Spectator 

He’s struggling to fall asleep.

I watch the sun show her face for a little while, shyly smiling from behind the patchwork of clouds. There is a jigsaw of light and shadow on the wall.  

Two eyes stare up into mine.

I sway from side to side.

This movement has become second nature. The rhythm of to and fro. Shifting my weight from one foot to the other.

I’m never sure how long it will take. It could be minutes… Or it could all be in vain.

He knows this comfort now. This place close to my chest; this slumbering dance. He fights it. He wants to be independent. Exploring. Experiencing. No time to rest.

The sunlight lingers. Cars drone past; a constant trickling of movement. A tram bell tolls in the distance. Footy fans trudge excitedly by, regaled in reds, blues and yellows.

I feel like a spectator.

Watching life pass me by.

Seeing others succeed and perform and fulfil and achieve and advance and prosper.
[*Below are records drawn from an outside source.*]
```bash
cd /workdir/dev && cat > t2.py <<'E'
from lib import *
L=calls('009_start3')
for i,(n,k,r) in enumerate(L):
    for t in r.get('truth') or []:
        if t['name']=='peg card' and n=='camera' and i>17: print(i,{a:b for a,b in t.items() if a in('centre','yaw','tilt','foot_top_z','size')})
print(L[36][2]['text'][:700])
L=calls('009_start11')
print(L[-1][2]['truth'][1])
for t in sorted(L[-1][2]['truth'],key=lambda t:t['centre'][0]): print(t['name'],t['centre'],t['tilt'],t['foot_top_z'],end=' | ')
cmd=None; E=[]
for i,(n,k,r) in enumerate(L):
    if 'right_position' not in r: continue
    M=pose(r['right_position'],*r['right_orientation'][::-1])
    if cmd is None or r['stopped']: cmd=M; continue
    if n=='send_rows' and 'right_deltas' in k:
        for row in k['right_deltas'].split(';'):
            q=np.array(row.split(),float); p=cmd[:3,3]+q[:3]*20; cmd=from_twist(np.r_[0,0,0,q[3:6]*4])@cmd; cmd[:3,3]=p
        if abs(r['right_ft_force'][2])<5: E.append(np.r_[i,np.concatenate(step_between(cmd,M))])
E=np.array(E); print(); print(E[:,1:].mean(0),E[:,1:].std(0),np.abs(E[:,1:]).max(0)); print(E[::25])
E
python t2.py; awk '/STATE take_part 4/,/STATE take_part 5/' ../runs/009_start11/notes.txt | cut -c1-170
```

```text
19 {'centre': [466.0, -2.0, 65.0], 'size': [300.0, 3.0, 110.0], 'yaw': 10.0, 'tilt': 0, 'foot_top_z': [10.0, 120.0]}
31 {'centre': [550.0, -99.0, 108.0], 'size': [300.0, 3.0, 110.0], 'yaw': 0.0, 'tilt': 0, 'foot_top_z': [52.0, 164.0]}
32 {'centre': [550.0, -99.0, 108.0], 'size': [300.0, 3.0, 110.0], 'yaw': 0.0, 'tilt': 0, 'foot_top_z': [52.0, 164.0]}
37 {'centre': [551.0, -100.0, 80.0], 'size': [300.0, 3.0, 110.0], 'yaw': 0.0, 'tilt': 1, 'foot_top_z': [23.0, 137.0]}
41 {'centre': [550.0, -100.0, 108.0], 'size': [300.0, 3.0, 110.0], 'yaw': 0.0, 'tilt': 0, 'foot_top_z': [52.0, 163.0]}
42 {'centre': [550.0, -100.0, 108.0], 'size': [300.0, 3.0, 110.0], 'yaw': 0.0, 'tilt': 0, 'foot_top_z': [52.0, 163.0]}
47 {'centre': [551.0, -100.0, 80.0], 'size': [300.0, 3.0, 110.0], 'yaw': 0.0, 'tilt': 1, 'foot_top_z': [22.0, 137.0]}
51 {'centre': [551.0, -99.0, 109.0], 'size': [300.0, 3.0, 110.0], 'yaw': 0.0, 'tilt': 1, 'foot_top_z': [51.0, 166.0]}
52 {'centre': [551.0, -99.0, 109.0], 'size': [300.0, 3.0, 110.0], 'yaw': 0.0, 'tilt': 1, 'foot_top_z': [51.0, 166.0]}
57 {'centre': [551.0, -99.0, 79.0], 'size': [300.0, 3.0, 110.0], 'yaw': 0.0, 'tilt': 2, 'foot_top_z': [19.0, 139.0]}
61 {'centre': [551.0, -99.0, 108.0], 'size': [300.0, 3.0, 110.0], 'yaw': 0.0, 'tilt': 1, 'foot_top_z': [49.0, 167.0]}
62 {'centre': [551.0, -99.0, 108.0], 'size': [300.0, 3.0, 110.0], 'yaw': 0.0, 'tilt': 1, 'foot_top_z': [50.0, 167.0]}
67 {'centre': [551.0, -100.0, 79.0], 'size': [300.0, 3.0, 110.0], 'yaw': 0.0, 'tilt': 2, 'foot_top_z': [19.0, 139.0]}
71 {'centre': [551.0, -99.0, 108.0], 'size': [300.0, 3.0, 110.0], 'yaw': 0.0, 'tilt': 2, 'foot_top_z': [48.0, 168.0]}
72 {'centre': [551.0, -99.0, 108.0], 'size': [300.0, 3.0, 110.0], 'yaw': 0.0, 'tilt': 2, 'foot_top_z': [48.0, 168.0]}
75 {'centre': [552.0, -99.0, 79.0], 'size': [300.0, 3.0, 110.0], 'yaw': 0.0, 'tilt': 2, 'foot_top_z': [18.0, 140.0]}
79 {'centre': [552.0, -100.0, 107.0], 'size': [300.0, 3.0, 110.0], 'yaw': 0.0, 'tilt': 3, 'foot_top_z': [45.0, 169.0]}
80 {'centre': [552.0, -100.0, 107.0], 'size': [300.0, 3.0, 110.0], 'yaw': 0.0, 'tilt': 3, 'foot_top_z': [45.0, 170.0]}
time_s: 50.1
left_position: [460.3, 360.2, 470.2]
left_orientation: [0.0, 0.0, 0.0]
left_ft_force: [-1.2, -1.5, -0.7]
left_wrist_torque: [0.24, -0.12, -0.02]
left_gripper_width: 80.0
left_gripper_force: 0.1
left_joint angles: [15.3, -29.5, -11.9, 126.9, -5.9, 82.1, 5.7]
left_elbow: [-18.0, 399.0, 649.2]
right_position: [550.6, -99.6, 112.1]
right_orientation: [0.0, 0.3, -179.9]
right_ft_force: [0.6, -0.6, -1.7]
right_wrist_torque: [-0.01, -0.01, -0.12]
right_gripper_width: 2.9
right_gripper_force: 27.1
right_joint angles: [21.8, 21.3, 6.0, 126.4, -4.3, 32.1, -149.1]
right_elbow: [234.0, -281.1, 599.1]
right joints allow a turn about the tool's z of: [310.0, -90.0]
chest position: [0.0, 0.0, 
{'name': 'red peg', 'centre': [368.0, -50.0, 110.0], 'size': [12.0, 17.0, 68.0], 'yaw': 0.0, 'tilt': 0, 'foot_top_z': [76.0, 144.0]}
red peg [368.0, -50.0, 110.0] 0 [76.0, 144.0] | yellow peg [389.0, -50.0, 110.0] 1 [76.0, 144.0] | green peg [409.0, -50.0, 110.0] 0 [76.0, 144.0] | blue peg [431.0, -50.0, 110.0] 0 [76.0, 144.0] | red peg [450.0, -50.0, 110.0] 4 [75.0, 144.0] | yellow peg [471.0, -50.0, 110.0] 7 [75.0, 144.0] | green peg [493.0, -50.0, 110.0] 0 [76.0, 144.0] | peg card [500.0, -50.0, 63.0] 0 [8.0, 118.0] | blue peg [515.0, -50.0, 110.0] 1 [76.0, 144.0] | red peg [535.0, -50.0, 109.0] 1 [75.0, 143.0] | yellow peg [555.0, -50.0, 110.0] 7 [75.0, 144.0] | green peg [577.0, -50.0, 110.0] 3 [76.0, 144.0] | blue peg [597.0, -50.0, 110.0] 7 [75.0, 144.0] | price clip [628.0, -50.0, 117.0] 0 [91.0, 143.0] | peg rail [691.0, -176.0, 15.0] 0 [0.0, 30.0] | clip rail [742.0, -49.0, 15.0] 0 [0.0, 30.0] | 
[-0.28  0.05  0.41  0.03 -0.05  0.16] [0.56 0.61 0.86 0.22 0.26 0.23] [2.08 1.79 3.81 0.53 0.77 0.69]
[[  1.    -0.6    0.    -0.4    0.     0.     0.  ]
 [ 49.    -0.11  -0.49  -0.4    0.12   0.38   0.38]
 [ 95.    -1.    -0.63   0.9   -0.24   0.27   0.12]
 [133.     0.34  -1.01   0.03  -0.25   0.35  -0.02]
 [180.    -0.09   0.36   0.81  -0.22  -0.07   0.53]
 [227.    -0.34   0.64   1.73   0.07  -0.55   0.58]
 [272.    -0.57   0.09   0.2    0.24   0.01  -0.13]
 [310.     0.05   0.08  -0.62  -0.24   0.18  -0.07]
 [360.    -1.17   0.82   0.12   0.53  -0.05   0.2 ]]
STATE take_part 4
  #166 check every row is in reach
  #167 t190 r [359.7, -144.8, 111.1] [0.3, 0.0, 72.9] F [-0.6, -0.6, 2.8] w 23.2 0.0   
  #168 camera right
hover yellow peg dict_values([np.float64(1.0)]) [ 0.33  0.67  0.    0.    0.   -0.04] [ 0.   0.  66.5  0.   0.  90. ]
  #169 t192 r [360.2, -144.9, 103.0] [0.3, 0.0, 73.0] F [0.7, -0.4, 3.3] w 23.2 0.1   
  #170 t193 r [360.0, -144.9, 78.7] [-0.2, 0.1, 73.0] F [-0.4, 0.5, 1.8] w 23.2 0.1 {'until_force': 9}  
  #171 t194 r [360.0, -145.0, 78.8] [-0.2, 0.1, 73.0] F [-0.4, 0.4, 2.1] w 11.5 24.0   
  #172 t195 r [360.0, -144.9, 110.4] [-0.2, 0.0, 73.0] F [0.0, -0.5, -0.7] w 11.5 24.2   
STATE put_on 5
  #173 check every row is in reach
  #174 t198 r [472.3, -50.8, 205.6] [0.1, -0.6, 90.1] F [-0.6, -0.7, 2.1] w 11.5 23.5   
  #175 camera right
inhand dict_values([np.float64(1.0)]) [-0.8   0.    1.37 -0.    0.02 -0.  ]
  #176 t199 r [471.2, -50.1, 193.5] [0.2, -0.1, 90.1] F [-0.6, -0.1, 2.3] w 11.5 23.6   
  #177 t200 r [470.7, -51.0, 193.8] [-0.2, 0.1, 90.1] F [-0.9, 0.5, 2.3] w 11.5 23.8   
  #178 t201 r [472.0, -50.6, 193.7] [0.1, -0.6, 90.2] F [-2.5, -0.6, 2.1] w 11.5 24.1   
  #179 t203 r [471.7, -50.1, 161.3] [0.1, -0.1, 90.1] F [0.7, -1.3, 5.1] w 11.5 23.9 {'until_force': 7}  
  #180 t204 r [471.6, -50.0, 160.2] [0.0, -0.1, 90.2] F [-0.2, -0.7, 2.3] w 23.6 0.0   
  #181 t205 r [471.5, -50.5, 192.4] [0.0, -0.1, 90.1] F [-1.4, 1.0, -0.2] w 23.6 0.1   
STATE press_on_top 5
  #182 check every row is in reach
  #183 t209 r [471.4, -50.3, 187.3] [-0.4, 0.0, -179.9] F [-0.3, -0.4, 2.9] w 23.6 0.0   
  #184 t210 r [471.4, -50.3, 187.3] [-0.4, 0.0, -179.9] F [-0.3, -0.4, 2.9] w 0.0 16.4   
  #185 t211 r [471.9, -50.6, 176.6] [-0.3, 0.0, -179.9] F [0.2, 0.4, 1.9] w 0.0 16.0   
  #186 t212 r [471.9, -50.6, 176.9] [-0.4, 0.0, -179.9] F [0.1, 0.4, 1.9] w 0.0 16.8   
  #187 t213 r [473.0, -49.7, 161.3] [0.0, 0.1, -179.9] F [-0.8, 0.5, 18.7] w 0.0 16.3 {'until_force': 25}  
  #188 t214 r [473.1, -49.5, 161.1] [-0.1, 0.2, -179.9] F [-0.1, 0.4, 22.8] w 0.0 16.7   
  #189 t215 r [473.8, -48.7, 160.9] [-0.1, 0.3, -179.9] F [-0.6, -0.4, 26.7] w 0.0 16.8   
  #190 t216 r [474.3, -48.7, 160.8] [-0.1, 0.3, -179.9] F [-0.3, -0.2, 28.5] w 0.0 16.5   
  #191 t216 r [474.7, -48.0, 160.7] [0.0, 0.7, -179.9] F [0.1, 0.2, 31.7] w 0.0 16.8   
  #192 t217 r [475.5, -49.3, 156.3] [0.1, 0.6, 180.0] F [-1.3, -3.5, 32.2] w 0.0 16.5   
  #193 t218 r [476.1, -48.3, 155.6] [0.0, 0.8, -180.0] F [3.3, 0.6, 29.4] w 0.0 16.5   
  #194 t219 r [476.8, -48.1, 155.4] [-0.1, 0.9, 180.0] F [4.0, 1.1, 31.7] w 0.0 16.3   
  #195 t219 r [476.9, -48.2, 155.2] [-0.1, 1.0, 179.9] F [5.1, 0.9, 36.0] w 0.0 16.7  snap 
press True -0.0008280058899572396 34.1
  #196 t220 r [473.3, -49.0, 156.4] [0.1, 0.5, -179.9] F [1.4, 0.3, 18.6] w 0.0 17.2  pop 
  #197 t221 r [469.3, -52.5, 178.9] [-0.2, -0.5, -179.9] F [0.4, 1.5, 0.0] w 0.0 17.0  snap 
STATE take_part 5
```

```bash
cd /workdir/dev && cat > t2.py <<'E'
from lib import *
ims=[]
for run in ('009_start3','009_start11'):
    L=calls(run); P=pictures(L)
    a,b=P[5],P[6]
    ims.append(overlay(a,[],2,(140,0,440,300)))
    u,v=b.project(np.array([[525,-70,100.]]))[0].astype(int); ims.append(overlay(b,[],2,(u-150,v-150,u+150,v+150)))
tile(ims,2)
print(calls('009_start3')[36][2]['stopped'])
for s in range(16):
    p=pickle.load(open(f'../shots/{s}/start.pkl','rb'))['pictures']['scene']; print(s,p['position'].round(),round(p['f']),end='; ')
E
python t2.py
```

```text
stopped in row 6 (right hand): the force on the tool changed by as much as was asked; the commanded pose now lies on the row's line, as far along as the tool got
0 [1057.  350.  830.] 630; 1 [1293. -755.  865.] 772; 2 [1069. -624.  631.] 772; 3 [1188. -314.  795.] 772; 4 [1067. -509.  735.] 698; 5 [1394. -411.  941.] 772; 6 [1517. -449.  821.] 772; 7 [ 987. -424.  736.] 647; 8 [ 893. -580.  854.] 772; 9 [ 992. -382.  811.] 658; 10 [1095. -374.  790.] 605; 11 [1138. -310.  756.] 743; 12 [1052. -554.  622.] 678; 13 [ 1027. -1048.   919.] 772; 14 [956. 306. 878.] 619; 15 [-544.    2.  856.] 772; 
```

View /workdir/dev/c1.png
I’m sitting on the sidelines, trying to scrape together the enthusiasm to cheer them on. My voice catches in my throat as I question why I’m here.

I’m painfully aware that this is my season on the bench. A position I freely chose.

I look down and see heavy eyes slowly closing.  

And my Abba holds me close to His chest; the motion of this sacred dance filling me like a glass with the clear, sweet liquid of rest. As I close my eyes I hear my Daddy’s heartbeat.

And I don’t want to be anywhere else.